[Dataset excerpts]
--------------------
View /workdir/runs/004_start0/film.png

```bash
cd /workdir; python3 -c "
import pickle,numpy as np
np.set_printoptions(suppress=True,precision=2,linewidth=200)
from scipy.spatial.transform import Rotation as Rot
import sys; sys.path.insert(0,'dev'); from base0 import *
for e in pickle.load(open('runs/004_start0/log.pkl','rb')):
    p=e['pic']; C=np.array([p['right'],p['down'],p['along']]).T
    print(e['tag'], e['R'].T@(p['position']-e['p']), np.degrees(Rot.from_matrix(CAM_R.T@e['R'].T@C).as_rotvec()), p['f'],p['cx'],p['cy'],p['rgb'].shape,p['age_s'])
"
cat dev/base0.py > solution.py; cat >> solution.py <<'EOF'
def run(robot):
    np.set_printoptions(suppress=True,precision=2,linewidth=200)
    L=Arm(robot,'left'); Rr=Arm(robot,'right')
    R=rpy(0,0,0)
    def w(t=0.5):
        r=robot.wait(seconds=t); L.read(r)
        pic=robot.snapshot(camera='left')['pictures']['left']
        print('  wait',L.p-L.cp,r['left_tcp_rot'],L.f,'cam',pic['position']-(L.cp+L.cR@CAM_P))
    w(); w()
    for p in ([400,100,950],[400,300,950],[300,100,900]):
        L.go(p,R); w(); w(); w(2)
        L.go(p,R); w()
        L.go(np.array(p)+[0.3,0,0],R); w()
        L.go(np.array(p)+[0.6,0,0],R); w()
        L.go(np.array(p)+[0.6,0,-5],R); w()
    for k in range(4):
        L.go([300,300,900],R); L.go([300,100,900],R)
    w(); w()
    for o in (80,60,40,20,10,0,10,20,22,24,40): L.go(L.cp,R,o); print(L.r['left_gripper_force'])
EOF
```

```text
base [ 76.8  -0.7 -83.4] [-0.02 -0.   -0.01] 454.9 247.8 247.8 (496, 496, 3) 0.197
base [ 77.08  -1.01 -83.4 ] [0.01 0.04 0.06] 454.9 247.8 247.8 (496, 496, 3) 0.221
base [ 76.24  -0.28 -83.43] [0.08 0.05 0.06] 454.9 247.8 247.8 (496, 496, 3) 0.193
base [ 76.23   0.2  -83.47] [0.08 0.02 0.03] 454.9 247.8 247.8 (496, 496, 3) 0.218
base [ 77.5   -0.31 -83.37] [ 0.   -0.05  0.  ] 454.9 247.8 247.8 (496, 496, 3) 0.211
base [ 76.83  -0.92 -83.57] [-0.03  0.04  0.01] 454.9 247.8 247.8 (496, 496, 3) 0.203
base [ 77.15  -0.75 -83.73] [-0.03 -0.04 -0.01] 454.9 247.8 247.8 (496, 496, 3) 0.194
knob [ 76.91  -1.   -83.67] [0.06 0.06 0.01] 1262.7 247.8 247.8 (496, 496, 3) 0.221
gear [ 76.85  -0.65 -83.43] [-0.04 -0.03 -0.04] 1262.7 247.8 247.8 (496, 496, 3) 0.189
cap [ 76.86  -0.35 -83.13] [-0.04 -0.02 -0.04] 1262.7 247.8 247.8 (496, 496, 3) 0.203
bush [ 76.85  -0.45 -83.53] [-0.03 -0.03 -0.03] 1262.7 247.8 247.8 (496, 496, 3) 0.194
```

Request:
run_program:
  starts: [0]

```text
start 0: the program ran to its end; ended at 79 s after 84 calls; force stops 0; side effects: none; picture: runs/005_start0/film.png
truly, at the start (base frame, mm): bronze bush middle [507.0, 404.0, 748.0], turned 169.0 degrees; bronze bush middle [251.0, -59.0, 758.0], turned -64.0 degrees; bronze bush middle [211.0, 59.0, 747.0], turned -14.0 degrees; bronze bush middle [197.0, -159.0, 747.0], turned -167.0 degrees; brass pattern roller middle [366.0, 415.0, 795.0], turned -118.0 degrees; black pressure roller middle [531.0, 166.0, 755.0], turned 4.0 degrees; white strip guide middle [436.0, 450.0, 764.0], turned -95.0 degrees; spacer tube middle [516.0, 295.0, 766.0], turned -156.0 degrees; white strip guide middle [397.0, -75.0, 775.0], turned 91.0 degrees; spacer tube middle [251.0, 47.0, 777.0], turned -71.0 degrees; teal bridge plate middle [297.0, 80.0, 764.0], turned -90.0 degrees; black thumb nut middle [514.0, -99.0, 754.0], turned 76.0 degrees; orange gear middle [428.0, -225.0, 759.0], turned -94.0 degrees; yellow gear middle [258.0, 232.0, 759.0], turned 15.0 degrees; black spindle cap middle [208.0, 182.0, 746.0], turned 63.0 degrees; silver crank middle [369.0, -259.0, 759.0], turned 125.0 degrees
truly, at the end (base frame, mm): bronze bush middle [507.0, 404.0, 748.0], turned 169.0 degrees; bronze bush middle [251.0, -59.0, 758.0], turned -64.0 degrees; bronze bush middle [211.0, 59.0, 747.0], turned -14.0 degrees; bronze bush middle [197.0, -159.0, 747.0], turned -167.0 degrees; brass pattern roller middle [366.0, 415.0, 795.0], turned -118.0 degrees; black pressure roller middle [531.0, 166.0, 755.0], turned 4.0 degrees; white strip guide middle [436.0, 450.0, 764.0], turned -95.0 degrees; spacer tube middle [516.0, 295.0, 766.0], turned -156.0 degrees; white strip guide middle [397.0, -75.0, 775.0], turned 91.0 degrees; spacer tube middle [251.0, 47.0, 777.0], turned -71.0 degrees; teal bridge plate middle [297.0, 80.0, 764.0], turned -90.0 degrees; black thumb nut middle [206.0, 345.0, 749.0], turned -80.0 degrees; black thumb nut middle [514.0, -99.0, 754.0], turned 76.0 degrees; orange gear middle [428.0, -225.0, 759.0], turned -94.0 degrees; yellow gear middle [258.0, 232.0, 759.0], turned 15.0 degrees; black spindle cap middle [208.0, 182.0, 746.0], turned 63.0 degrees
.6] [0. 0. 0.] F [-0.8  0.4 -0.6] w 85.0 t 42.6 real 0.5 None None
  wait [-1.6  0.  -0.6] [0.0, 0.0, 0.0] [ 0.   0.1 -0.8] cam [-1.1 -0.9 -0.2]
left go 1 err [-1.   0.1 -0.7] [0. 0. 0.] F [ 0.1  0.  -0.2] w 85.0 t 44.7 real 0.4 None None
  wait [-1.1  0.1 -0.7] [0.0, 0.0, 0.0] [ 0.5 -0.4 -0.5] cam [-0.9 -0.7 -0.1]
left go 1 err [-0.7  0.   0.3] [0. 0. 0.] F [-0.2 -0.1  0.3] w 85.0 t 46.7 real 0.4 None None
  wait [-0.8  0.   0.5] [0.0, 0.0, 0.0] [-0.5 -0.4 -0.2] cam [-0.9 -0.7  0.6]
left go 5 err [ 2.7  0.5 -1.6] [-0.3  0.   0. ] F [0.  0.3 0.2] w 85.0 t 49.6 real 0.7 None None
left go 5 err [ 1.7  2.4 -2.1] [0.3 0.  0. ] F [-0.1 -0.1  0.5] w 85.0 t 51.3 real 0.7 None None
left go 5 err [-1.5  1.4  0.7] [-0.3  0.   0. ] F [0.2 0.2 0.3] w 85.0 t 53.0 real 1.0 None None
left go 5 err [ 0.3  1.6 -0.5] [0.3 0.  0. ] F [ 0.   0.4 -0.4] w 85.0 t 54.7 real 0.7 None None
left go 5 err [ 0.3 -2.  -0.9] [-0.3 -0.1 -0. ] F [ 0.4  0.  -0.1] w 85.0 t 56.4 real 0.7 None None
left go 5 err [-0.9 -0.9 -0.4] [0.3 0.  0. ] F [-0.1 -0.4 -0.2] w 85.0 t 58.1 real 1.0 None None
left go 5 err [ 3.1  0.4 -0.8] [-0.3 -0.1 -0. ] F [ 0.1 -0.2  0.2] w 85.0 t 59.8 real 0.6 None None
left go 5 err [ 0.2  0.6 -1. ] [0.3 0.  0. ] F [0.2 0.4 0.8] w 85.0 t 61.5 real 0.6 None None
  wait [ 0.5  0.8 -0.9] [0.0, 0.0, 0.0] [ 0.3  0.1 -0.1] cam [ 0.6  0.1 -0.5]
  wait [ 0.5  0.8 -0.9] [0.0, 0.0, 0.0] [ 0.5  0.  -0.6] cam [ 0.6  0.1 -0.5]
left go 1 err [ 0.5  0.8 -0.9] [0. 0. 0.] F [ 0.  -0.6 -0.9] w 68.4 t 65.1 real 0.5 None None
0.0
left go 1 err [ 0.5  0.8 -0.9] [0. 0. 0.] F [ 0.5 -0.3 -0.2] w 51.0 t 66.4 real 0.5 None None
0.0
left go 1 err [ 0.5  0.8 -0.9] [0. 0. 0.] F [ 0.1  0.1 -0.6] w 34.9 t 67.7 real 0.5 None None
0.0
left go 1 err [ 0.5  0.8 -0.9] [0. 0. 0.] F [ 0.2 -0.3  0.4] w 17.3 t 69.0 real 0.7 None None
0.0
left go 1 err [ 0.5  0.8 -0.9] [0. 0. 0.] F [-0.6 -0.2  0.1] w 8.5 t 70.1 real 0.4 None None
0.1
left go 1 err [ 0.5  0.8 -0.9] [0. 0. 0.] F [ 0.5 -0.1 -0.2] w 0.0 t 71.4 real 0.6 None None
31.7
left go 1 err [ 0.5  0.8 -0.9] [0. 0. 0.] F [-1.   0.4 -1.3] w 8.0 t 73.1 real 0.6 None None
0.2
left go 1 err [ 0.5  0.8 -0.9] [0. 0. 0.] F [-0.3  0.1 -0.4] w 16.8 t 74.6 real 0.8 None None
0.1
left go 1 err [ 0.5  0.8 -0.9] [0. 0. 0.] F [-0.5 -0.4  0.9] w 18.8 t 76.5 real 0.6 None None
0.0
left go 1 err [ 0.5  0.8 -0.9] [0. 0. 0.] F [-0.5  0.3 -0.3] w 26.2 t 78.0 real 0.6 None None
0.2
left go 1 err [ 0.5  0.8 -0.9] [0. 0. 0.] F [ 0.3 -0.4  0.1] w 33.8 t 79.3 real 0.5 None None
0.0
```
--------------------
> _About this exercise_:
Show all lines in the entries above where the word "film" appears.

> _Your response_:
View /workdir/runs/004_start0/film.png
start 0: the program ran to its end; ended at 79 s after 84 calls; force stops 0; side effects: none; picture: runs/005_start0/film.png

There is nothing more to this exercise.